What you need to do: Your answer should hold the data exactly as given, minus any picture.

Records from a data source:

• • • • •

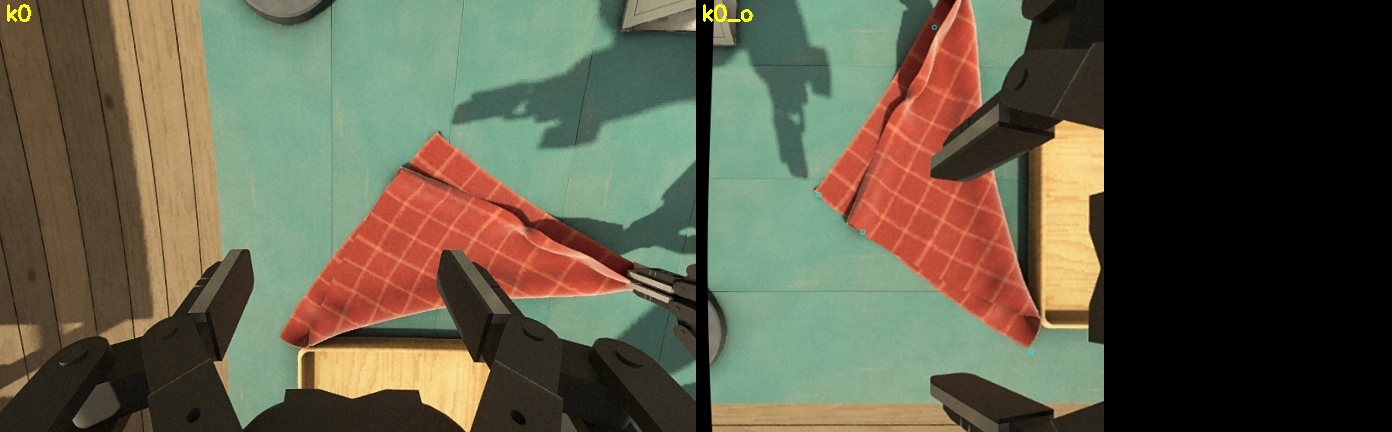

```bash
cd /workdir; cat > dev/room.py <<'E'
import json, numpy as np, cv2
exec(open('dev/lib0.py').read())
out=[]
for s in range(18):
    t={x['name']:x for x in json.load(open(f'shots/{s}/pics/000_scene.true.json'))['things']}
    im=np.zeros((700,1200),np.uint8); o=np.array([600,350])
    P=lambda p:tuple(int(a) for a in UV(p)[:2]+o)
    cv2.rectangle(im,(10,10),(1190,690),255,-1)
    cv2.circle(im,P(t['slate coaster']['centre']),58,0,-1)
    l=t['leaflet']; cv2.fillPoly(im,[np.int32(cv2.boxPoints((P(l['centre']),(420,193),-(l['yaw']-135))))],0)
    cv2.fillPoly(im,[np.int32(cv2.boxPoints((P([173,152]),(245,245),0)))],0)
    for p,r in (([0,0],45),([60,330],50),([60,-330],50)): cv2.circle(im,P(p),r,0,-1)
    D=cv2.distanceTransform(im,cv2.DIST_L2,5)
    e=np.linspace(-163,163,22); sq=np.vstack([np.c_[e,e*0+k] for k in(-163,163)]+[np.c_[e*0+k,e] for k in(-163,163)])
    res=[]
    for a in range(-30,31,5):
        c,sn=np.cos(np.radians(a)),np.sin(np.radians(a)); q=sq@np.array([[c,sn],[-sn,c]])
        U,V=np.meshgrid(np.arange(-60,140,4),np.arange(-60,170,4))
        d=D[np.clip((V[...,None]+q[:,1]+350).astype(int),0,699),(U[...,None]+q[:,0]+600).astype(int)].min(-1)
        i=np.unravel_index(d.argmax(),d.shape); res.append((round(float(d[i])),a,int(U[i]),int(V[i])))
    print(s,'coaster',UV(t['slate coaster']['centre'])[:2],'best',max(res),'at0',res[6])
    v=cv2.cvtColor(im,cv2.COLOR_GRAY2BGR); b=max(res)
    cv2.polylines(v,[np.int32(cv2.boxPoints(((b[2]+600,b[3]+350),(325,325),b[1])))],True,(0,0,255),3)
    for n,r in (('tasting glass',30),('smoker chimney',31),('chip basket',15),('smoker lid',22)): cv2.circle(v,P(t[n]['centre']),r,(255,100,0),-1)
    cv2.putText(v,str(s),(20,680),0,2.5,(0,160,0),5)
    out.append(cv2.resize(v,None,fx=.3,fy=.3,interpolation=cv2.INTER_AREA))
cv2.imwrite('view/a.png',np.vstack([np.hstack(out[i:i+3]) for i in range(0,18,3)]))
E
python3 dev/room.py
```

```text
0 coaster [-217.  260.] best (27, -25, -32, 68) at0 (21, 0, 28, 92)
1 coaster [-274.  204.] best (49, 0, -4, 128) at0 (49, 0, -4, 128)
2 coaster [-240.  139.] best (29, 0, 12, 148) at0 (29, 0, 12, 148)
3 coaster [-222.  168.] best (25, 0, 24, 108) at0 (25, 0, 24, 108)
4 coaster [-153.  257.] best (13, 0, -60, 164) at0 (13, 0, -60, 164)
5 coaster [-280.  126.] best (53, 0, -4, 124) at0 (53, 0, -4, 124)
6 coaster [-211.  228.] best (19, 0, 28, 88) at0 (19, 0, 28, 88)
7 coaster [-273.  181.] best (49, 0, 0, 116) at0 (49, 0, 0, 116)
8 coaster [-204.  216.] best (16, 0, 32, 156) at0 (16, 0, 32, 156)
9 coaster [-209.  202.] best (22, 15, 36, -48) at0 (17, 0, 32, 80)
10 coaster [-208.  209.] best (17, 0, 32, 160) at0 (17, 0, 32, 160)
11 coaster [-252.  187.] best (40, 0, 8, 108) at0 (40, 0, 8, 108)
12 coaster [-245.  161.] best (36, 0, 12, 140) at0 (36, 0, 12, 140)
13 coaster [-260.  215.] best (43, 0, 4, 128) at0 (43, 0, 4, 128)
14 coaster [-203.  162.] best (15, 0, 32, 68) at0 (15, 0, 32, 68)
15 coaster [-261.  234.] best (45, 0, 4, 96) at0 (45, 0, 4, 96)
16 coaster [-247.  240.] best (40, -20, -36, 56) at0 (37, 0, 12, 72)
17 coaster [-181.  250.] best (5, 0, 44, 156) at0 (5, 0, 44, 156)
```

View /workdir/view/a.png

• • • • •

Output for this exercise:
```bash
cd /workdir; cat > dev/room.py <<'E'
import json, numpy as np, cv2
exec(open('dev/lib0.py').read())
out=[]
for s in range(18):
    t={x['name']:x for x in json.load(open(f'shots/{s}/pics/000_scene.true.json'))['things']}
    im=np.zeros((700,1200),np.uint8); o=np.array([600,350])
    P=lambda p:tuple(int(a) for a in UV(p)[:2]+o)
    cv2.rectangle(im,(10,10),(1190,690),255,-1)
    cv2.circle(im,P(t['slate coaster']['centre']),58,0,-1)
    l=t['leaflet']; cv2.fillPoly(im,[np.int32(cv2.boxPoints((P(l['centre']),(420,193),-(l['yaw']-135))))],0)
    cv2.fillPoly(im,[np.int32(cv2.boxPoints((P([173,152]),(245,245),0)))],0)
    for p,r in (([0,0],45),([60,330],50),([60,-330],50)): cv2.circle(im,P(p),r,0,-1)
    D=cv2.distanceTransform(im,cv2.DIST_L2,5)
    e=np.linspace(-163,163,22); sq=np.vstack([np.c_[e,e*0+k] for k in(-163,163)]+[np.c_[e*0+k,e] for k in(-163,163)])
    res=[]
    for a in range(-30,31,5):
        c,sn=np.cos(np.radians(a)),np.sin(np.radians(a)); q=sq@np.array([[c,sn],[-sn,c]])
        U,V=np.meshgrid(np.arange(-60,140,4),np.arange(-60,170,4))
        d=D[np.clip((V[...,None]+q[:,1]+350).astype(int),0,699),(U[...,None]+q[:,0]+600).astype(int)].min(-1)
        i=np.unravel_index(d.argmax(),d.shape); res.append((round(float(d[i])),a,int(U[i]),int(V[i])))
    print(s,'coaster',UV(t['slate coaster']['centre'])[:2],'best',max(res),'at0',res[6])
    v=cv2.cvtColor(im,cv2.COLOR_GRAY2BGR); b=max(res)
    cv2.polylines(v,[np.int32(cv2.boxPoints(((b[2]+600,b[3]+350),(325,325),b[1])))],True,(0,0,255),3)
    for n,r in (('tasting glass',30),('smoker chimney',31),('chip basket',15),('smoker lid',22)): cv2.circle(v,P(t[n]['centre']),r,(255,100,0),-1)
    cv2.putText(v,str(s),(20,680),0,2.5,(0,160,0),5)
    out.append(cv2.resize(v,None,fx=.3,fy=.3,interpolation=cv2.INTER_AREA))
cv2.imwrite('view/a.png',np.vstack([np.hstack(out[i:i+3]) for i in range(0,18,3)]))
E
python3 dev/room.py
```

```text
0 coaster [-217.  260.] best (27, -25, -32, 68) at0 (21, 0, 28, 92)
1 coaster [-274.  204.] best (49, 0, -4, 128) at0 (49, 0, -4, 128)
2 coaster [-240.  139.] best (29, 0, 12, 148) at0 (29, 0, 12, 148)
3 coaster [-222.  168.] best (25, 0, 24, 108) at0 (25, 0, 24, 108)
4 coaster [-153.  257.] best (13, 0, -60, 164) at0 (13, 0, -60, 164)
5 coaster [-280.  126.] best (53, 0, -4, 124) at0 (53, 0, -4, 124)
6 coaster [-211.  228.] best (19, 0, 28, 88) at0 (19, 0, 28, 88)
7 coaster [-273.  181.] best (49, 0, 0, 116) at0 (49, 0, 0, 116)
8 coaster [-204.  216.] best (16, 0, 32, 156) at0 (16, 0, 32, 156)
9 coaster [-209.  202.] best (22, 15, 36, -48) at0 (17, 0, 32, 80)
10 coaster [-208.  209.] best (17, 0, 32, 160) at0 (17, 0, 32, 160)
11 coaster [-252.  187.] best (40, 0, 8, 108) at0 (40, 0, 8, 108)
12 coaster [-245.  161.] best (36, 0, 12, 140) at0 (36, 0, 12, 140)
13 coaster [-260.  215.] best (43, 0, 4, 128) at0 (43, 0, 4, 128)
14 coaster [-203.  162.] best (15, 0, 32, 68) at0 (15, 0, 32, 68)
15 coaster [-261.  234.] best (45, 0, 4, 96) at0 (45, 0, 4, 96)
16 coaster [-247.  240.] best (40, -20, -36, 56) at0 (37, 0, 12, 72)
17 coaster [-181.  250.] best (5, 0, 44, 156) at0 (5, 0, 44, 156)
```

View /workdir/view/a.png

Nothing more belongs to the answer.